Cat Quest received "generally favorable" reviews from professional critics according to review aggregator website Metacritic.

Aggregate scores
| Aggregator | Score |
|---|---|
| Metacritic | PC: 79/100 iOS: 89/100 NS: 74/100 PS4: 74/100 |
| OpenCritic | 76/100 60% Critics Recommend |

Review scores
| Publication | Score |
|---|---|
| Gamezebo | 4.5/5 |
| Nintendo World Report | 7/10 |
| Pocket Gamer | 8/10 |
| Push Square | 7/10 |
| TouchArcade | 5/5 |
| VentureBeat | 78/100 |

=== Accolades ===
Cat Quest won the awards for "Best Adventure/Role Playing Game" and "Best Art Design" at Intel Level Up 2017. The game was nominated and won the Excellence in Visual Art and Design in the 2nd SEA International Mobile Gaming Awards 2017. It also received a nomination for "Mobile Game of the Year" at the AIAS' 21st Annual D.I.C.E. Awards.

==Sequels==
In May 2018, the developers announced a sequel, then titled Cat Quest II: The Lupus Empire.
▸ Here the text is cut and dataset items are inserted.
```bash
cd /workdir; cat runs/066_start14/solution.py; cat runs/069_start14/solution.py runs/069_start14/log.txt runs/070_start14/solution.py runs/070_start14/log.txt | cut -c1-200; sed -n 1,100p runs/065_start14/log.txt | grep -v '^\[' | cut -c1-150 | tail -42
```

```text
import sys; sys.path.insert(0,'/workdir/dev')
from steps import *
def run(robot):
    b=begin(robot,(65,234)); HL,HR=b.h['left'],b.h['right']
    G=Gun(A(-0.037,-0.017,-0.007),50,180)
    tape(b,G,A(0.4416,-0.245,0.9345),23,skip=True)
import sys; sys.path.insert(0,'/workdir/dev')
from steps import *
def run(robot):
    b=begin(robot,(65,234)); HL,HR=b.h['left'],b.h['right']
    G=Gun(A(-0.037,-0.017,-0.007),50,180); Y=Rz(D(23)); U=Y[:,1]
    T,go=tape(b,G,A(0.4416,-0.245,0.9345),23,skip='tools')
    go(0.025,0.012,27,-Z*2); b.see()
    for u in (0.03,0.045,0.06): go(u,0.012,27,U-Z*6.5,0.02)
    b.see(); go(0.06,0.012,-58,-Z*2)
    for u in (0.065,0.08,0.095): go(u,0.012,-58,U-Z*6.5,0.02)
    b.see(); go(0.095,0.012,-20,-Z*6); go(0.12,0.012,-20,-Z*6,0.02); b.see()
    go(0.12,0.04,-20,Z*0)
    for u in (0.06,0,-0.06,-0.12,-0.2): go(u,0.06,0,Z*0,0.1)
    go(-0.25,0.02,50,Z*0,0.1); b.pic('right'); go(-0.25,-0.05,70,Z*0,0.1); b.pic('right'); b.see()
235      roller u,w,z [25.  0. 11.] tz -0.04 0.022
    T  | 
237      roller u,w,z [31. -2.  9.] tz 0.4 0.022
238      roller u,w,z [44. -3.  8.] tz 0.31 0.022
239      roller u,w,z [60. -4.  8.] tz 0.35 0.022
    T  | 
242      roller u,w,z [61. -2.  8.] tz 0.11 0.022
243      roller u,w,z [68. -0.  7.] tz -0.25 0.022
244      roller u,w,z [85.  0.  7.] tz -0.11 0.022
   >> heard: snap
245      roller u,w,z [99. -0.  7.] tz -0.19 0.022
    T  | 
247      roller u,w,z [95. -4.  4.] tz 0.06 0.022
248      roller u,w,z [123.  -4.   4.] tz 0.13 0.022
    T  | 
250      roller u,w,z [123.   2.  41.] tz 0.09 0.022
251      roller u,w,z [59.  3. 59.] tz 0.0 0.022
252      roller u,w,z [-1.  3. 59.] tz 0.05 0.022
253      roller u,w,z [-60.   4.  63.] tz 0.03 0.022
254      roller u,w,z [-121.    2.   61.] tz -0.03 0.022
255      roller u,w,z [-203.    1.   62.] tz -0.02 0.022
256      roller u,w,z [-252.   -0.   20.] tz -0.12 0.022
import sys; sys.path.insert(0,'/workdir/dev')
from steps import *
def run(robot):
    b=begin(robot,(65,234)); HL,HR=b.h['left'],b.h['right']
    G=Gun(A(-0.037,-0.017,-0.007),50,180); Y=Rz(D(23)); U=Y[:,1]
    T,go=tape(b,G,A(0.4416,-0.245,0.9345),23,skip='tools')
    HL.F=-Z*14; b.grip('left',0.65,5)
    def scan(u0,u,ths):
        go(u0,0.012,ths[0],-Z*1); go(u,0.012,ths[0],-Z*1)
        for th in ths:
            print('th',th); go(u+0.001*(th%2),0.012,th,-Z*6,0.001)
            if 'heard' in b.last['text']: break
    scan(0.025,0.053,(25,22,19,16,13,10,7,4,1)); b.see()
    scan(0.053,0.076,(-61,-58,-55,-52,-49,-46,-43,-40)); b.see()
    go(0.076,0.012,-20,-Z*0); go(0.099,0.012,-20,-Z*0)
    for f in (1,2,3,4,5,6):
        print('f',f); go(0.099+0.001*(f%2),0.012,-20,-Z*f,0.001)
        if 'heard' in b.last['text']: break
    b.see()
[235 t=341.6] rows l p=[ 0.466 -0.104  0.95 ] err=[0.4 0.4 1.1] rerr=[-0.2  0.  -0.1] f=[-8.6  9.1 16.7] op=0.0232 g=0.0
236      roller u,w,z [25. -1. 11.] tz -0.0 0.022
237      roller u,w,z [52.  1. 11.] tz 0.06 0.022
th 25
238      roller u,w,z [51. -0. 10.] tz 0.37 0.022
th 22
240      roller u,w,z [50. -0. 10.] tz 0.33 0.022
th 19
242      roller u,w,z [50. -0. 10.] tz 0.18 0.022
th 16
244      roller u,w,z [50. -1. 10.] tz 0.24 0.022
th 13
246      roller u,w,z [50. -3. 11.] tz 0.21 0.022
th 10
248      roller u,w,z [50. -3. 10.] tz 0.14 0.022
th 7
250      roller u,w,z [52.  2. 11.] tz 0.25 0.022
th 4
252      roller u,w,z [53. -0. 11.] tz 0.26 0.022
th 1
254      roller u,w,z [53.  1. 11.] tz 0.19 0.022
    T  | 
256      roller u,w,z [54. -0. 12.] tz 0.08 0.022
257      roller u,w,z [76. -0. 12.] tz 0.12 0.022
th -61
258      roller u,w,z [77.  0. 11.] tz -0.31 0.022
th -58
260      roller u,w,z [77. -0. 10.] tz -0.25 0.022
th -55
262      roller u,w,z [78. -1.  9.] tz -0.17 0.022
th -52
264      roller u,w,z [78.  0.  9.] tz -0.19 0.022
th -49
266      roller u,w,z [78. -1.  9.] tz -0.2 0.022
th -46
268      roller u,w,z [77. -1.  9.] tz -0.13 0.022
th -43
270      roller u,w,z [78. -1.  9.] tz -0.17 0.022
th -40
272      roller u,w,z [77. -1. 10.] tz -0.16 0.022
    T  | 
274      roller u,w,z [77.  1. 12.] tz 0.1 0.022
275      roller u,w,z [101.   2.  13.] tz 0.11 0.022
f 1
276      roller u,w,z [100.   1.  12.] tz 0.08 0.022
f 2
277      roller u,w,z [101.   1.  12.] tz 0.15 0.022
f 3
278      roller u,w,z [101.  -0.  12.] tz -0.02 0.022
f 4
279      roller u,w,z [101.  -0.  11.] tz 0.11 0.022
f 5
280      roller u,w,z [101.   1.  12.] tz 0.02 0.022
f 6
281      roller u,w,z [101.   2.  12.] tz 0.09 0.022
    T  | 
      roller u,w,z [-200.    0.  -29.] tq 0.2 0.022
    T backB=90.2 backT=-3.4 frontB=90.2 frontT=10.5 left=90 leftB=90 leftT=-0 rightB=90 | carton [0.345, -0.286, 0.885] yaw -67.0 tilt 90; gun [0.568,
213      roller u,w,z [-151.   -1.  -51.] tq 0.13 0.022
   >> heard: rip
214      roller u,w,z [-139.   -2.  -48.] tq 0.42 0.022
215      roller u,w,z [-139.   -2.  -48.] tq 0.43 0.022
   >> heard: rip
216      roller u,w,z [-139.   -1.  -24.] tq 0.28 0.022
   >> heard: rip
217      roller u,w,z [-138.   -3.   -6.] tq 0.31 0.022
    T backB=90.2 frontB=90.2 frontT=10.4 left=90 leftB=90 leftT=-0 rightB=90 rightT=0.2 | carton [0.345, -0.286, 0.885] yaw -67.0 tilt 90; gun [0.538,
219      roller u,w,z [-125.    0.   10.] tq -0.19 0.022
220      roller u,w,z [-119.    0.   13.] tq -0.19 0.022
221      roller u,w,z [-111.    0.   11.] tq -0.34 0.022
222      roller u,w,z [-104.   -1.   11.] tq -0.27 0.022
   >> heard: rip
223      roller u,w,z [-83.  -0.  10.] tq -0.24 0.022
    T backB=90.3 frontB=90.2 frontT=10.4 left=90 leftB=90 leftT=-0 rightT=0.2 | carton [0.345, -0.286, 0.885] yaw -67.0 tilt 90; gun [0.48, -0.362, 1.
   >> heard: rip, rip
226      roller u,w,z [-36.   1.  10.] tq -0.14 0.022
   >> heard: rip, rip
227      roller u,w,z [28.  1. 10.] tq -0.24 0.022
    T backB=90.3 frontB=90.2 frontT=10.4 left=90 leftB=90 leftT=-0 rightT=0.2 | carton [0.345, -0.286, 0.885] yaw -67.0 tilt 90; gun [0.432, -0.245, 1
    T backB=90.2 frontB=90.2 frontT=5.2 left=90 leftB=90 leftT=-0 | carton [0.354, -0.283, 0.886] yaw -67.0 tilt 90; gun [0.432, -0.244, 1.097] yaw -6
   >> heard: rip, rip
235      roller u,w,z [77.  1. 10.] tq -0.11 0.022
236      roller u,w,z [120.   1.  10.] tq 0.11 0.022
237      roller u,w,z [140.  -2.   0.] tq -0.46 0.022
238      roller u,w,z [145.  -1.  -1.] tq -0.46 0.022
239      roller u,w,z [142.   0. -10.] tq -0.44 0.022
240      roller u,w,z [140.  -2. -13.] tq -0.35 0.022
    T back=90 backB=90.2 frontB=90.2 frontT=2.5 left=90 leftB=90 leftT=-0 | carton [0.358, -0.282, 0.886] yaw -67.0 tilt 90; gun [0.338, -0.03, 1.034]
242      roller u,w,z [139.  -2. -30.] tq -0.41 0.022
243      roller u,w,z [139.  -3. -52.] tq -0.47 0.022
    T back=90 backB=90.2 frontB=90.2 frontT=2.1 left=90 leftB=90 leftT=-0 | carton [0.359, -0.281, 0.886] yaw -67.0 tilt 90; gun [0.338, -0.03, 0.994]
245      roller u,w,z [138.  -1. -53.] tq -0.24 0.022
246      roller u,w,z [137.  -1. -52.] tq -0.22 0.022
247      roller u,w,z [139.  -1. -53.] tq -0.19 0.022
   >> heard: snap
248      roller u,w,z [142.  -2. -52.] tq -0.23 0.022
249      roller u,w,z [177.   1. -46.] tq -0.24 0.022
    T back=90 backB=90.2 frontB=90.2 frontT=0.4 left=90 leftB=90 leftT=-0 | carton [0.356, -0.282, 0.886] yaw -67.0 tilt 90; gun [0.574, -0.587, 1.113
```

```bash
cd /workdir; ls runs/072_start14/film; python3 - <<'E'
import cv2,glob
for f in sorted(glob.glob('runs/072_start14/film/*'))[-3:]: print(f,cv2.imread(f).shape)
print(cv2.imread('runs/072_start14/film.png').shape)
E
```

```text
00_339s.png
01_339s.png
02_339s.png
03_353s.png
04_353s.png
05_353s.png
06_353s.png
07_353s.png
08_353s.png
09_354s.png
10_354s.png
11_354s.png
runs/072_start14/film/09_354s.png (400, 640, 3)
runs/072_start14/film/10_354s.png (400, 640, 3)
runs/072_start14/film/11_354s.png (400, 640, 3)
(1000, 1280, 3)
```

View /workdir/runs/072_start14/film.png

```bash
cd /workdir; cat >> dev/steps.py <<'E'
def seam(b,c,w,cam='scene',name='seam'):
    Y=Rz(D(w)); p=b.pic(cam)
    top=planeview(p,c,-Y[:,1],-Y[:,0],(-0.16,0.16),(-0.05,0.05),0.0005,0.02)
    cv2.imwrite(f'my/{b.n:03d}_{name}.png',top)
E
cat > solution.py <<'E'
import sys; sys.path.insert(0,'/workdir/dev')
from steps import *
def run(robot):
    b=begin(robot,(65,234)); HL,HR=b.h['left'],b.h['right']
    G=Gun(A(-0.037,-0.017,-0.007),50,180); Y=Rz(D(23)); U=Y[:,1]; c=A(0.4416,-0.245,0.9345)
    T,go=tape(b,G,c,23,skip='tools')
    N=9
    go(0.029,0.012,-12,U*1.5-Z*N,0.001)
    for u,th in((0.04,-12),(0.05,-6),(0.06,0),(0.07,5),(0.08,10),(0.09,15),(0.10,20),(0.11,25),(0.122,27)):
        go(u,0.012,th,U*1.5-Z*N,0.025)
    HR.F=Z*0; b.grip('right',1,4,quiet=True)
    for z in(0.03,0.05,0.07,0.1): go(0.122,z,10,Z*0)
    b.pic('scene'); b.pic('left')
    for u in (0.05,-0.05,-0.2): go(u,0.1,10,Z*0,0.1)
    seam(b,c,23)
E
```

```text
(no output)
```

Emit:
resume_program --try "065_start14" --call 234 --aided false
It was released on 24 October 2019, for Windows (via Steam), Xbox One, PlayStation 4 and Nintendo Switch, and in Japan on 30 January 2020, simply titled Cat Quest II.

On August 8, 2024, Cat Quest III also known as Cat Quest: Pirates of the Purribean was released for Xbox One, Xbox Series X/S, PlayStation 4, PlayStation 5, Nintendo Switch, and Windows.